Nearly every U.S. state has issued one or more fish-consumption advisories related to mercury in the last several years, indicating that the problem is widespread. But the Adirondacks are especially susceptible after experiencing decades of acid rain, Driscoll said.

Sulfur and nitrogen emissions from Western power plants tend to blow East and get "wrung out" over the Adirondacks, changing the pH balance of the soil and water.

"It’s naturally sensitive, but you have a sort of double whammy with the acid rain," he said.

Scientists have found that adding sulfuric acid to a lake or wetland causes a bacterial interaction that leads to increased production of methyl mercury.

It could also mean mercury has less opportunity for "biodilution," Driscoll said.

"One idea is that the acid rain has affected the number and productivity of organisms in lake, so the mercury gets distributed at a very high level among the fish that are left," he explained.

A third factor is that acidified lakes inhibit a natural process that removes mercury from water by transforming it into a gas, he added.

Mercury contamination is often strongest in shallows and wetlands, which Sheehan noted are "cradles of aquatic life — exactly where you don’t want to have it."

Controlling coal

Coal-fired power plants are currently the largest source of mercury emissions in the U.S., the study found. Although total mercury emissions in the U.S. were cut in half from 1990 to 2002, that reduction was mostly due to stricter pollution controls for waste incinerators.
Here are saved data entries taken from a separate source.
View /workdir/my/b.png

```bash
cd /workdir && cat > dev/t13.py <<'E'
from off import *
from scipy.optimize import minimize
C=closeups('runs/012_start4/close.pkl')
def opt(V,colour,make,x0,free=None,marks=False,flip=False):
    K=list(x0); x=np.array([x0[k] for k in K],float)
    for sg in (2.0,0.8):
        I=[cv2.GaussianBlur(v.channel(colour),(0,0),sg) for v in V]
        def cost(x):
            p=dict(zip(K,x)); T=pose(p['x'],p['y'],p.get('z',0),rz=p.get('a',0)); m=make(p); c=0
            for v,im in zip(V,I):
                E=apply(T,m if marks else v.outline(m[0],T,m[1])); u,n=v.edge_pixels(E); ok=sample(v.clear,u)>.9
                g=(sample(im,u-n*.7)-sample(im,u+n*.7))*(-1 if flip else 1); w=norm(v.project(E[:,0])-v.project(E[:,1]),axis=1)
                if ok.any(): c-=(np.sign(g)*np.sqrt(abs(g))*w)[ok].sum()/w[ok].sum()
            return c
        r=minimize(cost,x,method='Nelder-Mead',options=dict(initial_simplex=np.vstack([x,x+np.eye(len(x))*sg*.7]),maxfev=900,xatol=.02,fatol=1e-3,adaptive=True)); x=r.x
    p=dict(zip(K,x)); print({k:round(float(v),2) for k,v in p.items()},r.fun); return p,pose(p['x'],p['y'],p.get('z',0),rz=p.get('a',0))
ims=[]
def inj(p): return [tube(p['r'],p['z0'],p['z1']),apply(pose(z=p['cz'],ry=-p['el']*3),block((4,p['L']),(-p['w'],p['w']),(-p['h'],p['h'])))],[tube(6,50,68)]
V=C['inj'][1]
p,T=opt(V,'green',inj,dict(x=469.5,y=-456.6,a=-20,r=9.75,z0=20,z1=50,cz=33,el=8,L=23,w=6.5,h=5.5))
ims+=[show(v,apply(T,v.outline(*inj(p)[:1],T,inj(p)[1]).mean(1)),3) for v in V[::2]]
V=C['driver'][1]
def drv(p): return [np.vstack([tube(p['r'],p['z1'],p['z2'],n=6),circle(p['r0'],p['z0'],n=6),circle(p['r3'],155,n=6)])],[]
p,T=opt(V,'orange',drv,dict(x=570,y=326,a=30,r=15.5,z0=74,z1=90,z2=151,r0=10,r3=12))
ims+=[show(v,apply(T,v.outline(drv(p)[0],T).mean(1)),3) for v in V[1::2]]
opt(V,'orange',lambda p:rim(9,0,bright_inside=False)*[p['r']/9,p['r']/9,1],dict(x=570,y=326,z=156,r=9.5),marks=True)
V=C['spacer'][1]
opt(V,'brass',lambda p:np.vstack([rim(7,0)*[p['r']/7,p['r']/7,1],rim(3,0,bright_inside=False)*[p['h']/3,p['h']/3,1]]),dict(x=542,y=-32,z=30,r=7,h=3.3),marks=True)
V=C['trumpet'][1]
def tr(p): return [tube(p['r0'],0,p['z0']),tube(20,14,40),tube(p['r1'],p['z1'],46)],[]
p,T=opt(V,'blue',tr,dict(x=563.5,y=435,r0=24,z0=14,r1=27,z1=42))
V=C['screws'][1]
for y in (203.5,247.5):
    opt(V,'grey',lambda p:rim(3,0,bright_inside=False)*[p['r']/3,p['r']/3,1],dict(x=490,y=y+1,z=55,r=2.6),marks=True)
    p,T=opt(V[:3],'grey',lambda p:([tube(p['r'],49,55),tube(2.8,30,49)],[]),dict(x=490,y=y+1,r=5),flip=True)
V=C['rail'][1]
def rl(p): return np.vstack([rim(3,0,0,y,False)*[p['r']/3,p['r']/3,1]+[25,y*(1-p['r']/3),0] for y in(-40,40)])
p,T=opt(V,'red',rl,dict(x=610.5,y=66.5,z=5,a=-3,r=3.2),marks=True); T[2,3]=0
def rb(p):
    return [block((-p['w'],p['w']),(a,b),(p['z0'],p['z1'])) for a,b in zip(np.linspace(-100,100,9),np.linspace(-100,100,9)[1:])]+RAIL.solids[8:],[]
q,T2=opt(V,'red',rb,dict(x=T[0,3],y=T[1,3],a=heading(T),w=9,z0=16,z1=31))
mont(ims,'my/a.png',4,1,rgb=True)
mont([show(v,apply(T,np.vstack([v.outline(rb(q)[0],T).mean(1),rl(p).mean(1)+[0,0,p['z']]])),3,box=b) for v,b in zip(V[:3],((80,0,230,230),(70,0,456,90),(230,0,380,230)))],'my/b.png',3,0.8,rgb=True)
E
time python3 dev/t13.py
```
The amount of mercury emitted by coal-fired power plants declined only 13.7 percent over the same time period, from 116,000 pounds to 100,000 pounds.

The HRBF study suggests that the U.S. Environmental Protection Agency’s national models have underestimated the extent of mercury deposition in areas near coal-fired utilities and other large emission sources.

"The EPA had suggested that local sources probably weren’t that significant," Driscoll said. "But we applied a local-scale model."

Looking specifically at an area near a coal-fired power plant in southern New Hampshire, the HBRF team found levels of mercury deposition that were four to five times higher than levels estimated by the EPA’s model.

Their study noted that the bulk of emissions from coal-fired power plants in the Northeast are in the form of reactive gaseous mercury, which generally travels no more than 150 miles from its source.

Sheehan and other environmentalists think that should raise a red flag about emissions trading, a policy that allows facilities emitting less than the maximum pollution allowance to sell "credits" to facilities that exceed the allowance.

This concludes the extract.